Now, there is strong pressure upon us as Christians to forsake the statutes of God and to walk according to the popular mores of our society. There's tremendous pressure in our society today to accept things that God has condemned. And this pressure of the society is such that if you dare to condemn those things that God has condemned then you're looked upon as some kind of a religious nut, a prude, a backwards individual. "Don't you realize that times have changed? We're not living back in the Victorian age any longer. This isn't a Puritan society." And this tremendous pressure, to do what? Exactly what the children of Israel did that brought their destruction. Forsake the commandments, the statutes, the judgments of God, and start living like the people around you. But we dare not, for as sure as God did judge the nation Israel, so will He judge us if we do the same things.

Now, it came to pass, when I was prophesying, that [this fellow] Pelatiah, the son of Benaiah died ( Ezekiel 11:13 ).

So while he was there prophesying to them, this guy fell over dead. That's powerful preaching.

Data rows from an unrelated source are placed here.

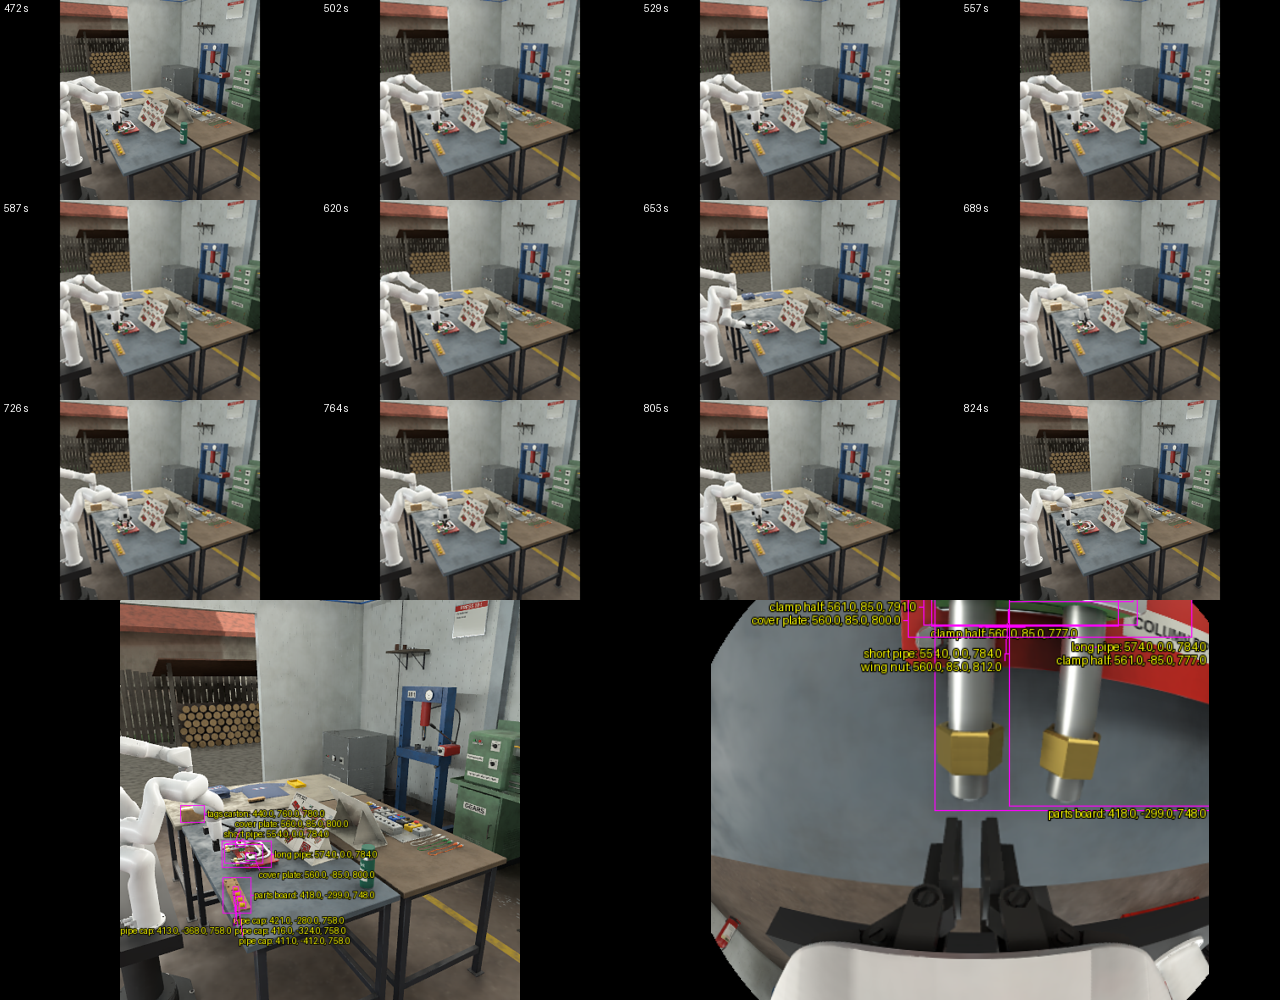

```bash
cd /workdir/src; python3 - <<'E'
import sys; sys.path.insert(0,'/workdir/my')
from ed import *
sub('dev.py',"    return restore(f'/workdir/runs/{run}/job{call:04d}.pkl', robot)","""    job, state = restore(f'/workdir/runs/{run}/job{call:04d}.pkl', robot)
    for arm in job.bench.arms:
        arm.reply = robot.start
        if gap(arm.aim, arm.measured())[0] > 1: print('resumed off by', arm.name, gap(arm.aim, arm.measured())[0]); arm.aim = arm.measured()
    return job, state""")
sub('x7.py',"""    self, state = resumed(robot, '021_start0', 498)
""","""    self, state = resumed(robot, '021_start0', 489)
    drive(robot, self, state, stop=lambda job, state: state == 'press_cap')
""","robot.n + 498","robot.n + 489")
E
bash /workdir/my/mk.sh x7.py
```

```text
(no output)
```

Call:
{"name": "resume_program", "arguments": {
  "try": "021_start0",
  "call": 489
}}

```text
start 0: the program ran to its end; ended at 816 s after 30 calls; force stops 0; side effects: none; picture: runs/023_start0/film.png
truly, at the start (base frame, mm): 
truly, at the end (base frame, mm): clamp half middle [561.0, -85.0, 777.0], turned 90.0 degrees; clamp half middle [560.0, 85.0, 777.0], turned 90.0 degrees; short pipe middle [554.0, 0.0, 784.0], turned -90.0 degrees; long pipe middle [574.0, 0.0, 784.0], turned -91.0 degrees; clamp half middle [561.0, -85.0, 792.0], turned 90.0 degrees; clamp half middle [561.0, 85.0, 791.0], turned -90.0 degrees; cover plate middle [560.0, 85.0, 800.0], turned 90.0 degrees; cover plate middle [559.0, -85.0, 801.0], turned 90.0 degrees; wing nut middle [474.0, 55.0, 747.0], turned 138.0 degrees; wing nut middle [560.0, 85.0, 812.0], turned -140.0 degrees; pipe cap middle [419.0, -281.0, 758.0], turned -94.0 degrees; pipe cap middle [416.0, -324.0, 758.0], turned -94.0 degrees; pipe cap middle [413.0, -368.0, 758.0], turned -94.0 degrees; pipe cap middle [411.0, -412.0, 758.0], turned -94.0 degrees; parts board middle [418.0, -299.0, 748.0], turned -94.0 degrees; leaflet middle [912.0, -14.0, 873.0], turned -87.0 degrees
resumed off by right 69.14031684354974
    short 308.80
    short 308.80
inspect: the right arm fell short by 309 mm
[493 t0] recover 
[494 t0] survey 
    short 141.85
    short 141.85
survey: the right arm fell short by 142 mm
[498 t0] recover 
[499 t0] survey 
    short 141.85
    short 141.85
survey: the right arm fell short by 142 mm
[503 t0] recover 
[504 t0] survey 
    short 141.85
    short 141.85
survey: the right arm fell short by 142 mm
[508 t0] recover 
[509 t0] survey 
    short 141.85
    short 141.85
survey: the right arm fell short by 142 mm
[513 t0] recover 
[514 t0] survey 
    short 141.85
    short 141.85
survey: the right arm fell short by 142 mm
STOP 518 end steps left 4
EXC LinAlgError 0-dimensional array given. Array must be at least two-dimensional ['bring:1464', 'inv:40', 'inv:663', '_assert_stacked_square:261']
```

Then I fell on my face ( Ezekiel 11:13 ),

Now, it wasn't something that Ezekiel was expecting, because it shocked him.

I fell on my face, and I cried with a loud voice, and said, Ah Lord GOD! wilt thou make a full end of the remnant of Israel? ( Ezekiel 11:13 )

Are you going to wipe them all out, Lord?

Again the word of the LORD came unto me, saying, Son of man, your brothers, even your brothers, the men of your own family, and all of the house of Israel wholly, are they unto whom the inhabitants of Jerusalem have said, Get you far from the LORD: unto us is this land given for a possession ( Ezekiel 11:13-15 ).

They're saying that this land is ours, we are not going to be defeated; we are not going to fall.

Therefore say, Thus saith the Lord GOD; Although I have cast them far off among the heathen, and although I have scattered them among the countries, yet will I be to them as a little sanctuary in the countries where they shall come ( Ezekiel 11:16 ).

God said, "I will watch over them in the lands where they've been driven. I will be to them a little sanctuary there." God will preserve His people even though they've been driven throughout the world.

Now, that of course, again, is another amazing prophecy, because though the Jews have been hated, scorned, discriminated against, perhaps more fiercely than any other nationality, yet, in spite of two thousand years without a homeland, they have continued to exist as a race of people. Nothing short of a divine miracle. There has been no other national ethnic group in the history of man that has been able to remain as a national identity for more than five generations without a homeland. If they don't have a nation that they can say, "That's our homeland," they have lost their national ethnic identity in five generations. That is why you never meet an Ammonite, a Hittite, Perizzite, or any of these other people that were once great and powerful nations. Because without a national homeland, they've lost their national ethnic identity. And yet the Jew remain because God made them a little sanctuary. God was watching over to preserve them and they remained an ethnic group, a national identity, for more than two thousand years after having been driven from their homeland in the first captivity of Nebuchadnezzar. Of course, they went back for a period of time, but then since 70 A.D. they've been driven out of the land and still to the present day, whether they be in China, whether they be in Germany, whether they be in Russia, whether they be in Yemen or Africa, or the United States, the Jew has been able to maintain his national identity because God has made them a sanctuary. And you can only explain it by that fact. Because no other nation, no other ethnic group has been able to maintain an identity. So the Lord promises to be a little sanctuary in all of the lands where they've been scattered.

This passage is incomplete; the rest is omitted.